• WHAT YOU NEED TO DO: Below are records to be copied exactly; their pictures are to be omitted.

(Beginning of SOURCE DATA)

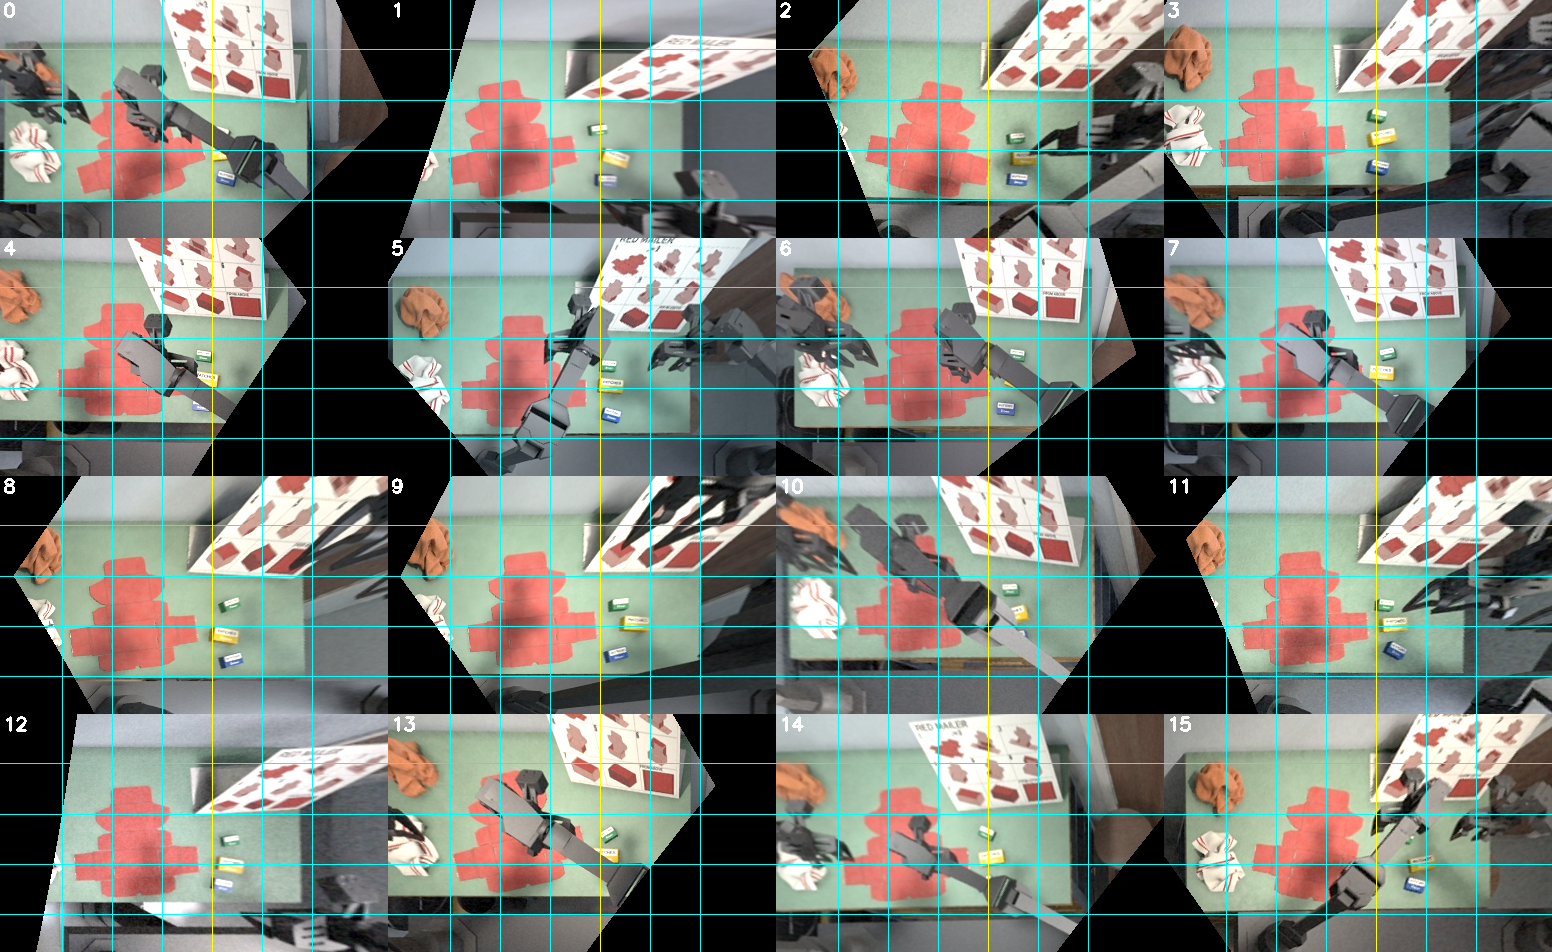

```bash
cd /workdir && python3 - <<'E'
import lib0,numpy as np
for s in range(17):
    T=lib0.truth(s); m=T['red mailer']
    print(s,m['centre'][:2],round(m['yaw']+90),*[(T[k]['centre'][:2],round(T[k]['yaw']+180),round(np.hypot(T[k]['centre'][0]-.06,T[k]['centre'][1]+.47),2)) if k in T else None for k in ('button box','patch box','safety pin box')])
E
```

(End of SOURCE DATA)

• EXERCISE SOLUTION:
```bash
cd /workdir && python3 - <<'E'
import lib0,numpy as np
for s in range(17):
    T=lib0.truth(s); m=T['red mailer']
    print(s,m['centre'][:2],round(m['yaw']+90),*[(T[k]['centre'][:2],round(T[k]['yaw']+180),round(np.hypot(T[k]['centre'][0]-.06,T[k]['centre'][1]+.47),2)) if k in T else None for k in ('button box','patch box','safety pin box')])
E
```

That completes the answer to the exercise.